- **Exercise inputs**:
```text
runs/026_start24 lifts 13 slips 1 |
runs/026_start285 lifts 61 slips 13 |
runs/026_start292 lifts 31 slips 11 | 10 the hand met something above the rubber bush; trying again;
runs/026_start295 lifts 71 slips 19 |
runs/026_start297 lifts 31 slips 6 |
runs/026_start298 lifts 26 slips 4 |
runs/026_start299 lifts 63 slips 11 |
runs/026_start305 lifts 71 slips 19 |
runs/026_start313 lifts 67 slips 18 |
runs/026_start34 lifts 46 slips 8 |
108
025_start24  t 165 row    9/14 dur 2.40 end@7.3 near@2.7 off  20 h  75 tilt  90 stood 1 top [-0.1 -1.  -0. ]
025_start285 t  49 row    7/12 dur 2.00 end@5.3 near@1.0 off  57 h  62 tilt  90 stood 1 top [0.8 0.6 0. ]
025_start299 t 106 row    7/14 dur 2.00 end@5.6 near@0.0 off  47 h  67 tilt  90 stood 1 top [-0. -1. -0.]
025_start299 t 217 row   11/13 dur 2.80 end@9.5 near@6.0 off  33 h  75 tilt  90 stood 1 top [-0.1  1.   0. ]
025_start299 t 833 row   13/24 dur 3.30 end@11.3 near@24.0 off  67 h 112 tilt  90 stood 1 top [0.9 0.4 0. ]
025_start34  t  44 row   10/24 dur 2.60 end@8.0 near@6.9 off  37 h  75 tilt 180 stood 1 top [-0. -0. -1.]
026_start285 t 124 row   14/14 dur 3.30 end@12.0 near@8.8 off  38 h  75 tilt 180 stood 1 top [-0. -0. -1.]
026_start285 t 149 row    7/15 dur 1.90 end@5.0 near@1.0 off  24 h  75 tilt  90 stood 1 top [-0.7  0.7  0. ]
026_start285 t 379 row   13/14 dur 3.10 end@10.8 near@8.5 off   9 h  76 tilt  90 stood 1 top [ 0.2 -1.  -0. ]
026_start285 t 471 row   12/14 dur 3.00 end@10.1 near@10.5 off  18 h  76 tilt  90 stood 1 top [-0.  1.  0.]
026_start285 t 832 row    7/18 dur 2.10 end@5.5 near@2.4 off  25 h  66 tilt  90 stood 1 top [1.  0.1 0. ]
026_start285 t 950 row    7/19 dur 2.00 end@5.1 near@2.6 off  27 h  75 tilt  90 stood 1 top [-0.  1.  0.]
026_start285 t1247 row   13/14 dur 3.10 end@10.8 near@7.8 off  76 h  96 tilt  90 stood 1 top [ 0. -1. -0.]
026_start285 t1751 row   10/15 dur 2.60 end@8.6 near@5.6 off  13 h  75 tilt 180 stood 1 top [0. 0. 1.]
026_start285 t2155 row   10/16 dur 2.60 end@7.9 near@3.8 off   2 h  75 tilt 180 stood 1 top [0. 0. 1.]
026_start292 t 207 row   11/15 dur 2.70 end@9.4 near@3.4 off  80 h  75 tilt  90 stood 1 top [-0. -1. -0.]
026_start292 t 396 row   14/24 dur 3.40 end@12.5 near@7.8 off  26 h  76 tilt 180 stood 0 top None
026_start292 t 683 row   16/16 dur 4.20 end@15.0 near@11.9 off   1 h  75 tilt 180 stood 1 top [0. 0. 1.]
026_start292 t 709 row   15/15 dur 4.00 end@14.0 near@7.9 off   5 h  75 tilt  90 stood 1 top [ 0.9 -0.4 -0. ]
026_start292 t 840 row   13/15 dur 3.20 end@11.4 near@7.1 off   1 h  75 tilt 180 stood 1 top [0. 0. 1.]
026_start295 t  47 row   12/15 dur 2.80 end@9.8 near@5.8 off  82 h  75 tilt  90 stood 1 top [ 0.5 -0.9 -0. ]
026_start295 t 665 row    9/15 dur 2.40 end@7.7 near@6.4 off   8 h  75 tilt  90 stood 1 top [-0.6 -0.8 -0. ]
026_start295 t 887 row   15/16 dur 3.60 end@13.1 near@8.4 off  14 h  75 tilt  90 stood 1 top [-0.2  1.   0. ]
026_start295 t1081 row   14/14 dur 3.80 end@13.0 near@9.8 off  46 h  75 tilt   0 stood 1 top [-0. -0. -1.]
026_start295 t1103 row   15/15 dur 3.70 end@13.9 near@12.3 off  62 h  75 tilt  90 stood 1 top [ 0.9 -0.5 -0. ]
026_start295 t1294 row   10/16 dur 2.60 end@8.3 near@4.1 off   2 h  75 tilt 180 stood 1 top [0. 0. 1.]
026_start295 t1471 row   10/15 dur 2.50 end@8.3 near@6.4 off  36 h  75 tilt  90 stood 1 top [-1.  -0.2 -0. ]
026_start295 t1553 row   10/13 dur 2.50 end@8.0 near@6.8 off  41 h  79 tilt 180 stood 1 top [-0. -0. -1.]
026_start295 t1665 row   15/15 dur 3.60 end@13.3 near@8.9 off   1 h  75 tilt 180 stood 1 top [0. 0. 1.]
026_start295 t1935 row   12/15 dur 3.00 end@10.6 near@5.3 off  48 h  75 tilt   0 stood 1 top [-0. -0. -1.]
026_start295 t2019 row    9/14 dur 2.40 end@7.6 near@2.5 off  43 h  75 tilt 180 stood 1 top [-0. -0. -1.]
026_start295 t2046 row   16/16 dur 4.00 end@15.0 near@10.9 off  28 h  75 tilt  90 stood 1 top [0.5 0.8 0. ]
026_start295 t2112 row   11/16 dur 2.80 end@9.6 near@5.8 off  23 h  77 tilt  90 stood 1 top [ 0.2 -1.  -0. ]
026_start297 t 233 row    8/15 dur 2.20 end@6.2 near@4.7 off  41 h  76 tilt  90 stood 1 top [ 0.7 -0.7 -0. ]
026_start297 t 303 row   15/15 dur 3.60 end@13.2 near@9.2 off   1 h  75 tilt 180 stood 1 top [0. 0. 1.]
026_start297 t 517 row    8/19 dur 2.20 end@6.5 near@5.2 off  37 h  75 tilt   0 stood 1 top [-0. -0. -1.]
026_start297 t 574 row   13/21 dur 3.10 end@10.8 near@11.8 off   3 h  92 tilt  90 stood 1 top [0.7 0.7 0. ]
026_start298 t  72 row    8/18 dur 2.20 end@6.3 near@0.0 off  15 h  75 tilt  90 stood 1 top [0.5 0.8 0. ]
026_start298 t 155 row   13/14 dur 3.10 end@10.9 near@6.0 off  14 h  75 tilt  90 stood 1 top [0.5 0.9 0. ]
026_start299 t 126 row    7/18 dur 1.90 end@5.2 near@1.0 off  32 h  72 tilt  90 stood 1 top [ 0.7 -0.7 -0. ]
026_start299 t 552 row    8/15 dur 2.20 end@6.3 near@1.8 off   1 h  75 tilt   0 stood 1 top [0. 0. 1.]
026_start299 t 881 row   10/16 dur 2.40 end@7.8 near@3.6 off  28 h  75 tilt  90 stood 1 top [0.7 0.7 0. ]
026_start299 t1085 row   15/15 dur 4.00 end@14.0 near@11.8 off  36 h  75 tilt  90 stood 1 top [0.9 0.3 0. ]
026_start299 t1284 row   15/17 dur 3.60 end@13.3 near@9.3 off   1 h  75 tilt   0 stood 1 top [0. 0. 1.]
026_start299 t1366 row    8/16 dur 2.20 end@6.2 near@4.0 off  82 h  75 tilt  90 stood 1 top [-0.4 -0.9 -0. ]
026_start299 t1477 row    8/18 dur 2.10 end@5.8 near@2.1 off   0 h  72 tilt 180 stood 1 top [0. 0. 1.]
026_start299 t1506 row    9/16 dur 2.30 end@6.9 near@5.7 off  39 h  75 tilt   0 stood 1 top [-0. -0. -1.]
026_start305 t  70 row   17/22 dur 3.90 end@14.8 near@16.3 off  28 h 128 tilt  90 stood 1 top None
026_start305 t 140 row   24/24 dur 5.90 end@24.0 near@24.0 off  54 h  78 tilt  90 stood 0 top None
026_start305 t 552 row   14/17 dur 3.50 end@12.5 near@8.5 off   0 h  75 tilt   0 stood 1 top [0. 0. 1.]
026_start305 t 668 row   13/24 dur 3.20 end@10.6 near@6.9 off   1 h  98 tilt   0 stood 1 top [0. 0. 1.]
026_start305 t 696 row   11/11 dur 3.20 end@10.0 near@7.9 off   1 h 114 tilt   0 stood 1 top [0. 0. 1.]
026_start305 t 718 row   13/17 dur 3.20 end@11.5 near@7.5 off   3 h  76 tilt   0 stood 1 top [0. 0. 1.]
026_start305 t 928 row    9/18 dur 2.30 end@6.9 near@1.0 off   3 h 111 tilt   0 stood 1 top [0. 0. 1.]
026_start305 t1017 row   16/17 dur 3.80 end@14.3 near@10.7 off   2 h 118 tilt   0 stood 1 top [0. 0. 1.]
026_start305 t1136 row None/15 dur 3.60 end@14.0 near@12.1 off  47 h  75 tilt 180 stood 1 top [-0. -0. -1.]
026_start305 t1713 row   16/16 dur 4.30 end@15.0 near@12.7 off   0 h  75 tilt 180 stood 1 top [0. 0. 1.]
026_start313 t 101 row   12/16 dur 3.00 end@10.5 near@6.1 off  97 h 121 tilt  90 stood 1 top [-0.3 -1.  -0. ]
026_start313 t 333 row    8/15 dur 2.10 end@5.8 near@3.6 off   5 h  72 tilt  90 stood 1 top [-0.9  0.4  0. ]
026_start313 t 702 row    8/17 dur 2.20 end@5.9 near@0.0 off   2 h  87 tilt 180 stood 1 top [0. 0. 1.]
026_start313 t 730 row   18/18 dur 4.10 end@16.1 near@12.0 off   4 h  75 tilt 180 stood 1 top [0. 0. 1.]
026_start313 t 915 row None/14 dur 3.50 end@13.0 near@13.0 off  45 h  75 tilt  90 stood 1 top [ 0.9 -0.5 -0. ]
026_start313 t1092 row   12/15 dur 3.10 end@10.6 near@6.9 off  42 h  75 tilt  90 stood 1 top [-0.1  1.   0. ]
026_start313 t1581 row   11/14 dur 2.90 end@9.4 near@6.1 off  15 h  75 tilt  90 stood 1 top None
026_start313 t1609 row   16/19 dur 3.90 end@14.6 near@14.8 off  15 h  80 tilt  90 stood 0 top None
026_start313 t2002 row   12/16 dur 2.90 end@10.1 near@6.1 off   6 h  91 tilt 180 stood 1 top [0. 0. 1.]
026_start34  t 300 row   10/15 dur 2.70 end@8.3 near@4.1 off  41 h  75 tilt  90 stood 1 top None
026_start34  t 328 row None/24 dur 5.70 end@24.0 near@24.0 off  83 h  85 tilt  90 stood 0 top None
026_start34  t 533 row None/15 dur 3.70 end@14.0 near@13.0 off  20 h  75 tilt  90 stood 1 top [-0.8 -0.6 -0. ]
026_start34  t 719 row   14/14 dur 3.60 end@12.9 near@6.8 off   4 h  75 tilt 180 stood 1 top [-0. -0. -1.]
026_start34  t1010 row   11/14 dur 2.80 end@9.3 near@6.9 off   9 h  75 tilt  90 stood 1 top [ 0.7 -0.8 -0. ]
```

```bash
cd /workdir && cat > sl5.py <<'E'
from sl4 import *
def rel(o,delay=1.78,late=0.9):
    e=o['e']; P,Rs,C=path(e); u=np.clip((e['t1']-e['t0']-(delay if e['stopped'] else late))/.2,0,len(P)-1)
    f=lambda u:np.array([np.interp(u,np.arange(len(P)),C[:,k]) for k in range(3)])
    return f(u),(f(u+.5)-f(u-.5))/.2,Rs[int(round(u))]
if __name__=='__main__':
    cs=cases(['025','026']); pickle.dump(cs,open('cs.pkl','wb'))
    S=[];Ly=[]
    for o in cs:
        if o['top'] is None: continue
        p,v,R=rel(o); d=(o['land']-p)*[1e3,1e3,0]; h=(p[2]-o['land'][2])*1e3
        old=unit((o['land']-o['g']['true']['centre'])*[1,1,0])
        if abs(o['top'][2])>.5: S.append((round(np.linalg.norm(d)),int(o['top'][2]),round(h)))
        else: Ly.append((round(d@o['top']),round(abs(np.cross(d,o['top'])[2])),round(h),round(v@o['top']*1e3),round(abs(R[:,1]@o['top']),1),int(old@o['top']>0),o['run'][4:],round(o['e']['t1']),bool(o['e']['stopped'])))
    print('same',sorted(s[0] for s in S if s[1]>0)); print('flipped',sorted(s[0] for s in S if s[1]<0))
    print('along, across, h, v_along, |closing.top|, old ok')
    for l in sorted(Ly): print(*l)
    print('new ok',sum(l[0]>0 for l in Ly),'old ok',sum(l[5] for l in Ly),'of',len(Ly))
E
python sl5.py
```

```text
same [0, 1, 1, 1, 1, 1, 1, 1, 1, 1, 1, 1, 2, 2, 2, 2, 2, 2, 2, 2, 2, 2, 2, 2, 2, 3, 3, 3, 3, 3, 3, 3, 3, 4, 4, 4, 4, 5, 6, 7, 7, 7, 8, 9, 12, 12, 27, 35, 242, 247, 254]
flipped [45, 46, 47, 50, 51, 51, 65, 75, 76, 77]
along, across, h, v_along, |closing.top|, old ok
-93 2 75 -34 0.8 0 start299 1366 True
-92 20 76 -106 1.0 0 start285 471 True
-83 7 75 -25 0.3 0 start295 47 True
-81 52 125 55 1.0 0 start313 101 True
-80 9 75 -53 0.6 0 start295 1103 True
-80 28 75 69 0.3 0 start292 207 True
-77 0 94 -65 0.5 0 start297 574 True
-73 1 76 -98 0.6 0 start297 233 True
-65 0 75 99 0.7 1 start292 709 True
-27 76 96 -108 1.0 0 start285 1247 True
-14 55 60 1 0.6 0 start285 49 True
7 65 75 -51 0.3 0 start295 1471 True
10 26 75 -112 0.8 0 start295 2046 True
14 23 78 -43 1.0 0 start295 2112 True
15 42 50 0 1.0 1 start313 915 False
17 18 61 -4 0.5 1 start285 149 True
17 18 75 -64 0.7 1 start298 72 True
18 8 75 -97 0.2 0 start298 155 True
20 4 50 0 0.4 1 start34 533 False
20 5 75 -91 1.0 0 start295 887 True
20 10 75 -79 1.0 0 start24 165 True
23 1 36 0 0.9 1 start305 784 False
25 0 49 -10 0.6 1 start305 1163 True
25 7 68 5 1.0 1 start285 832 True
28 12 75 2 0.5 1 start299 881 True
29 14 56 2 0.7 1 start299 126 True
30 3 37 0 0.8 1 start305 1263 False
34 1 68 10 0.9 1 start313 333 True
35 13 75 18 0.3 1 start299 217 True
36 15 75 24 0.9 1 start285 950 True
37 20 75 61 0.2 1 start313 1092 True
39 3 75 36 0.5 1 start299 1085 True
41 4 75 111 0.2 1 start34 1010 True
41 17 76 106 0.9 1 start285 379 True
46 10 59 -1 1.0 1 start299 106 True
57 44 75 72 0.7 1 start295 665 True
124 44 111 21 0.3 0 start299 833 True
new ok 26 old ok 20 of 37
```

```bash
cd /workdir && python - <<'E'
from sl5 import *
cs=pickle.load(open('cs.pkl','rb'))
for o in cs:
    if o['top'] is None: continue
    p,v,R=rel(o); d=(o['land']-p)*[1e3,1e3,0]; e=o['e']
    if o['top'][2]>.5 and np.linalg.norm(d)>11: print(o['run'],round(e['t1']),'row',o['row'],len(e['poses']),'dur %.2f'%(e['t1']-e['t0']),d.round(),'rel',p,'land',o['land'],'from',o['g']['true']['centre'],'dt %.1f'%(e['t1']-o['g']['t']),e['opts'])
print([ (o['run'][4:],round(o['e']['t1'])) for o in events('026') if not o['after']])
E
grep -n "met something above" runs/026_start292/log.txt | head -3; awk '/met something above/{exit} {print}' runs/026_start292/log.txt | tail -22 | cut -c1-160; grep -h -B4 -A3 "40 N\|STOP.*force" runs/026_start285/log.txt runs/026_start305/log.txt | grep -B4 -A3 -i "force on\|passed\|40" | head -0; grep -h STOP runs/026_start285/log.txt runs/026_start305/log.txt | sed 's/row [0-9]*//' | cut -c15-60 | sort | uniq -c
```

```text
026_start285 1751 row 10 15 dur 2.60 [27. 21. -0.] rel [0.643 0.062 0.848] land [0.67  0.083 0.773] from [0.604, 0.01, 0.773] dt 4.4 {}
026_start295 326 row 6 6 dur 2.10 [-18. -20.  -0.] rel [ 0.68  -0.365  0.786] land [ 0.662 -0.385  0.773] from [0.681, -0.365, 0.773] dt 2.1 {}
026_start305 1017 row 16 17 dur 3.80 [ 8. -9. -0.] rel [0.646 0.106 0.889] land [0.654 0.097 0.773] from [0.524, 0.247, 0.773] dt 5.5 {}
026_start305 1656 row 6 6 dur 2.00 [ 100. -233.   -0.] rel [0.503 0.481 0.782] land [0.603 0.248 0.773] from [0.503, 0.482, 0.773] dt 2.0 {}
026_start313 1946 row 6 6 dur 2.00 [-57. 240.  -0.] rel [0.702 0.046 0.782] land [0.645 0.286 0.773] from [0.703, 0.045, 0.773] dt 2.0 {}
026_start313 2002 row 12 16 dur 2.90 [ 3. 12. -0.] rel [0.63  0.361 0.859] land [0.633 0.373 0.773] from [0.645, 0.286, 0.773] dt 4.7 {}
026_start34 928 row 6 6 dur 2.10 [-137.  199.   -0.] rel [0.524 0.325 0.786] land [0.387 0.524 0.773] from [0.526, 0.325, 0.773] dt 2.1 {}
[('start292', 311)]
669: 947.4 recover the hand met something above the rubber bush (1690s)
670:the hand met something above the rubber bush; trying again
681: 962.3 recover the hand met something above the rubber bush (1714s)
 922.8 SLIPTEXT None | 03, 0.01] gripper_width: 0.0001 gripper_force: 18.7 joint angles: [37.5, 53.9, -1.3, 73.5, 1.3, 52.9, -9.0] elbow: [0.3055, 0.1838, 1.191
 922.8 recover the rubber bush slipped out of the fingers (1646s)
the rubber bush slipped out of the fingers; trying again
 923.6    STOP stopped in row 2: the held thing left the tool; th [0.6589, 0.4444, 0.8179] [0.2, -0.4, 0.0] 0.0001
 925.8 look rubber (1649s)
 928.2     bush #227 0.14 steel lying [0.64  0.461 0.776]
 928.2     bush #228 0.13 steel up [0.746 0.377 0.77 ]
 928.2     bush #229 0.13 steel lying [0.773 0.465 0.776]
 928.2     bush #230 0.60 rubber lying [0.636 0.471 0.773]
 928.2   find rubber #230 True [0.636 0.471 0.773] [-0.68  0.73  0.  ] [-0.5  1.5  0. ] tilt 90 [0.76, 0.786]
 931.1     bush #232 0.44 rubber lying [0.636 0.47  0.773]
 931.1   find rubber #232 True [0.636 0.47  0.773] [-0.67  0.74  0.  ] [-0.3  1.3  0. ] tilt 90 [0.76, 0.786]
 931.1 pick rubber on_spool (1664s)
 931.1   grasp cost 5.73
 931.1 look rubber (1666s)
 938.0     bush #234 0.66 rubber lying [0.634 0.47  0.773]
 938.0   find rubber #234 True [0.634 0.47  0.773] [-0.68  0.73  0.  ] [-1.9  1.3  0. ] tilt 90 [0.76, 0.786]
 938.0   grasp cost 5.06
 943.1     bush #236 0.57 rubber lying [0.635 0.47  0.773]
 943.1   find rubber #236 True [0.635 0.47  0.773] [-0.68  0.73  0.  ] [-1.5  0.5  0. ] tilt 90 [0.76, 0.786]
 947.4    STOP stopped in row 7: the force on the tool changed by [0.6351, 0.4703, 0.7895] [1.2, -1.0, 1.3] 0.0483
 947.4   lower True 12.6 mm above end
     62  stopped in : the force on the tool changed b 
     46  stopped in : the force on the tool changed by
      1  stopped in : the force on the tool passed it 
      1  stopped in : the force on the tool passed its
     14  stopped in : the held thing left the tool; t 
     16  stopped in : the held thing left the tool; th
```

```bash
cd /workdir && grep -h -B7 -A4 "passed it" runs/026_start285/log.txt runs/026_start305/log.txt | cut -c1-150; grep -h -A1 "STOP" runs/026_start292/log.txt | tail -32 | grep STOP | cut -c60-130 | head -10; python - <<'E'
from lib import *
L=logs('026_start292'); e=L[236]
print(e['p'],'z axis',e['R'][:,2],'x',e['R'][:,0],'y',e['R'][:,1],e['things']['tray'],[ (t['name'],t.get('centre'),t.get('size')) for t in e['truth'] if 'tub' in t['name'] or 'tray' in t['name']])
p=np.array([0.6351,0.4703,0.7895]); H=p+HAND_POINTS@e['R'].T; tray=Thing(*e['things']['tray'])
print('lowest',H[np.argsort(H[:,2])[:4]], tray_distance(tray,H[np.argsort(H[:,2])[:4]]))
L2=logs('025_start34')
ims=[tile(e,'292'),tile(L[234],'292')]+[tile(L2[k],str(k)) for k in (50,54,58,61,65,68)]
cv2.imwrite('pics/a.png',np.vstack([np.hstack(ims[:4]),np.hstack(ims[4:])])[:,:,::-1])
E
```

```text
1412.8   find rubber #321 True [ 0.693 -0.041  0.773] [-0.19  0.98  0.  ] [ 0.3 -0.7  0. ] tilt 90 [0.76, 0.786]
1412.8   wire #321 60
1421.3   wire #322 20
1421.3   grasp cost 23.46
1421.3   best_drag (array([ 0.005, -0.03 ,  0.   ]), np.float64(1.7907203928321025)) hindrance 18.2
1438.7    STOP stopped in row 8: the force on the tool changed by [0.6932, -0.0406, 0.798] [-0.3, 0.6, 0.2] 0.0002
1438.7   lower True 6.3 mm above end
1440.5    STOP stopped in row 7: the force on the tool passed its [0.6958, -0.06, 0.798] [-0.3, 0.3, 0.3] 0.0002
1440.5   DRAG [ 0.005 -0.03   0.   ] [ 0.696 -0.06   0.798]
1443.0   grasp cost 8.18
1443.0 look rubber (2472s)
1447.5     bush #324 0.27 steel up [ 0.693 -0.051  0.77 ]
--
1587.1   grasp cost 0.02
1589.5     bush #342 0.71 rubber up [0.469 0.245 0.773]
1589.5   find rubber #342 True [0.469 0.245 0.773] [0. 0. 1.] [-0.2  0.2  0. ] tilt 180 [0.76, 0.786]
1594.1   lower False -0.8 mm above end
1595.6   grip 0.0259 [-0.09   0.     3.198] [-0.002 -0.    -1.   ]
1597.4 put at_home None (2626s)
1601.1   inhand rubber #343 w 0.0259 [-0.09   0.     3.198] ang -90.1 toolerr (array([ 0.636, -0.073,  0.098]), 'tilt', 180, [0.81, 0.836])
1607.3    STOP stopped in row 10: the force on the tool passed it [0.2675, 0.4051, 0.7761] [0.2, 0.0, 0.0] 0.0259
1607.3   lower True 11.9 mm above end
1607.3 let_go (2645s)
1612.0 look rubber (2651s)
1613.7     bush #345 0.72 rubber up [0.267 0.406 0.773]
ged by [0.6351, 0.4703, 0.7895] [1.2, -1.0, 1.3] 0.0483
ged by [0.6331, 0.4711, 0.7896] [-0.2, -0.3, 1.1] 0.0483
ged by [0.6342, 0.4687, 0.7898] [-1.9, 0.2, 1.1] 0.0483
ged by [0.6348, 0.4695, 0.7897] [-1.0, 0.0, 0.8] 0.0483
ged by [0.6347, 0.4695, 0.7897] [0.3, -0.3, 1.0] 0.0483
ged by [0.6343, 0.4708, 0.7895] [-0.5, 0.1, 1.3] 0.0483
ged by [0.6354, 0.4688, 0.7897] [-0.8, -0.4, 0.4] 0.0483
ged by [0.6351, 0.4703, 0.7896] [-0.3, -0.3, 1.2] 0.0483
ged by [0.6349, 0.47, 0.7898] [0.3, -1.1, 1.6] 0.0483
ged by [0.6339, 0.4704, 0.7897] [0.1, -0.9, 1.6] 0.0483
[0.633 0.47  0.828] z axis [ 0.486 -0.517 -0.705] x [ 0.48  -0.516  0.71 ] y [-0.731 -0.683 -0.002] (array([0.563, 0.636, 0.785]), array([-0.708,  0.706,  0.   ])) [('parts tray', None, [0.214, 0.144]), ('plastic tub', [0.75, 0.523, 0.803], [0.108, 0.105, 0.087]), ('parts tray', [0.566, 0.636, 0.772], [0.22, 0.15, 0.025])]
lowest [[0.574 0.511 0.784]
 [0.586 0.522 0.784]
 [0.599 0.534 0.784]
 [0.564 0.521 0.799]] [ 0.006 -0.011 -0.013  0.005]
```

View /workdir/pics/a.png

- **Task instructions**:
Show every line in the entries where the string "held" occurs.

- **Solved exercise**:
 923.6    STOP stopped in row 2: the held thing left the tool; th [0.6589, 0.4444, 0.8179] [0.2, -0.4, 0.0] 0.0001
     14  stopped in : the held thing left the tool; t 
     16  stopped in : the held thing left the tool; th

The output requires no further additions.